Being Christmas, it was naturally very cold but that did not stop me playing my new present for almost two hours in the garden, despite the fact that it must have seemed rude to my family in the house. My mother came out and sat with me for a while and watched me play and I remember her words ‘Ooh that looks complicated.’ It obviously was not, but at the time it was a wonderful toy that was my first source of real addiction.

Computers were starting to cause a buzz with some early models being released on to the market and we even had computer lessons on BBC Micros once a week at school.

The first code everyone learnt goes as follows-

10 Print My name is Shaun

20 Go to 10

RUN

I remember asking my teacher why we didn’t just type ‘My name is Shaun’ and he looked at me blankly with no answer forthcoming.

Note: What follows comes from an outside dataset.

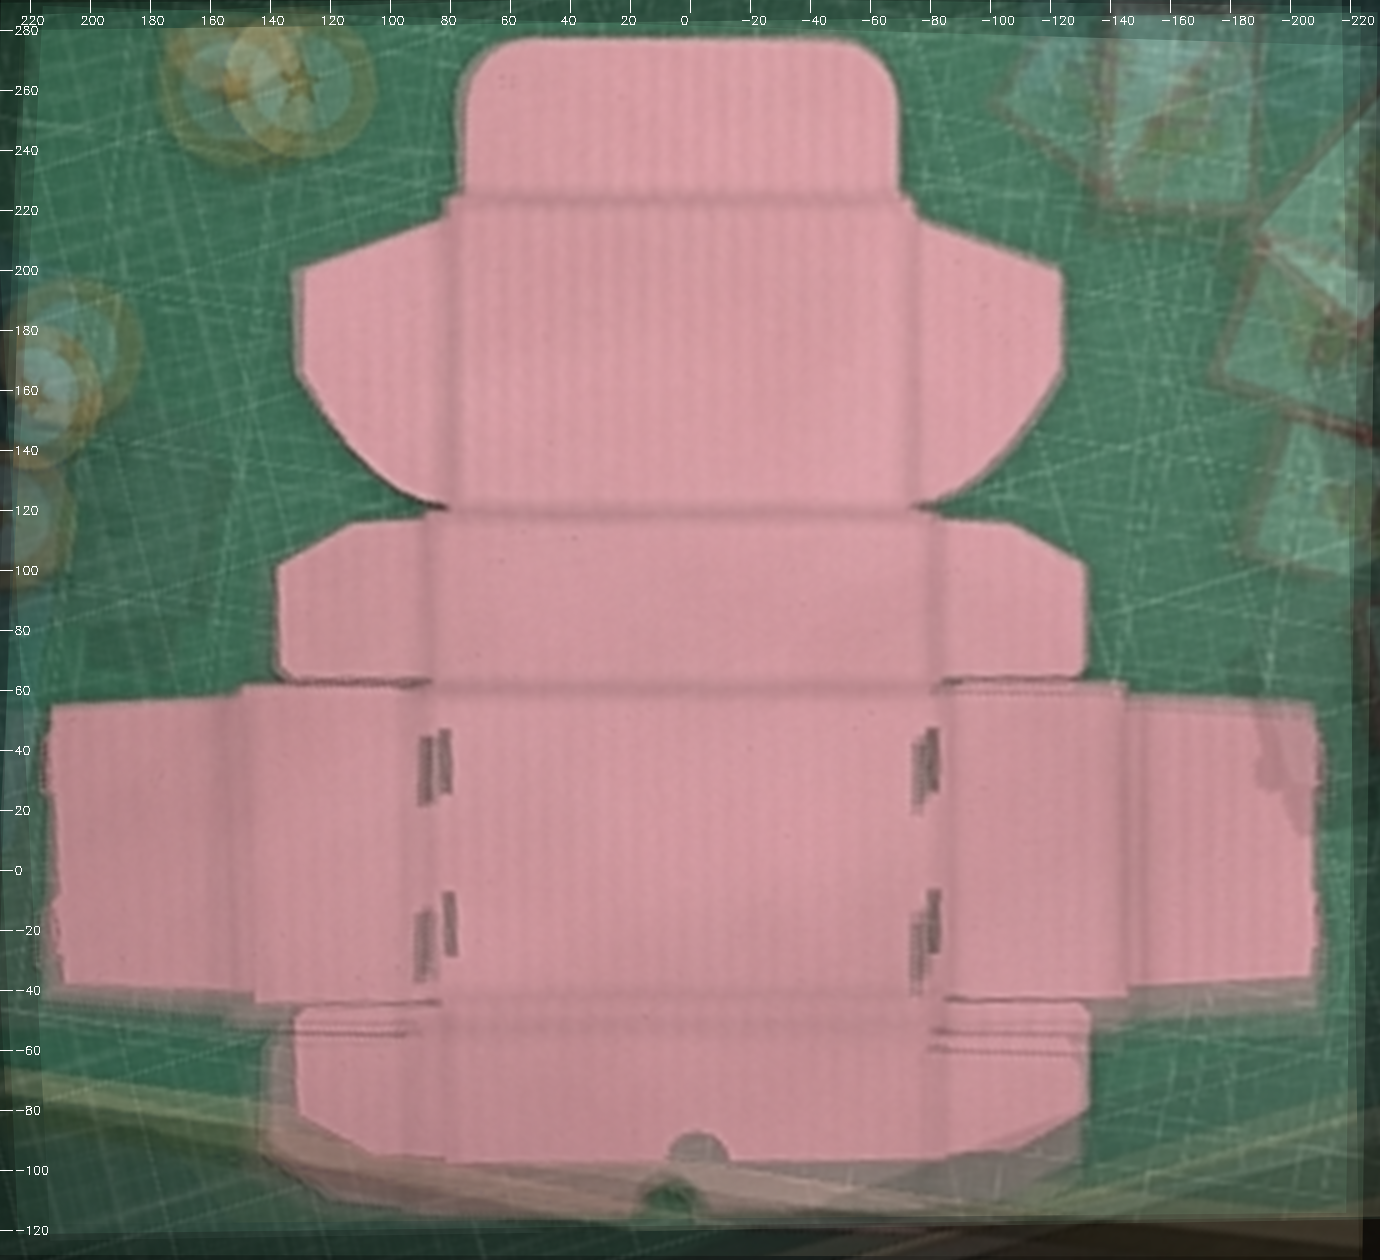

Later that year, my Auntie sent us a Pong game that had to be attached to the TV. My brother and I could not believe how good this was. This was a whole new world inside our house and we constantly begged our parents to turn off Mike Yarwood and let us play the game. It was the one with the twisty joystick and it even had a gun that you could shoot at the screen to hit the dot, and I had not realised it at the time, but the simple activity of ‘interacting’ with the TV was the real game changer. This added a whole new dimension to what people could do and even though this aspect is not spoken about much, it is probably the biggest game changer of all. It was all great until the TV screen started to turn yellow. My Dad was less than pleased and swore that ‘we would never play it again’. Despite buckets of tears, that was it for a year or so until the mother of all Christmas presents arrived.

I remember the Christmas in question so well. On Christmas Eve, Shoestring was on TV (the one with the faulty train set that could kill people- it’s true) and my brother and I were so excited by the whole idea of Christmas and the expectancy of what would arrive the next day. Admittedly, it was a totally commercial affair for us and presents meant everything. My Grandparents would often explain the religious side of Christmas to us and we would sit politely whilst thinking about the expected presents.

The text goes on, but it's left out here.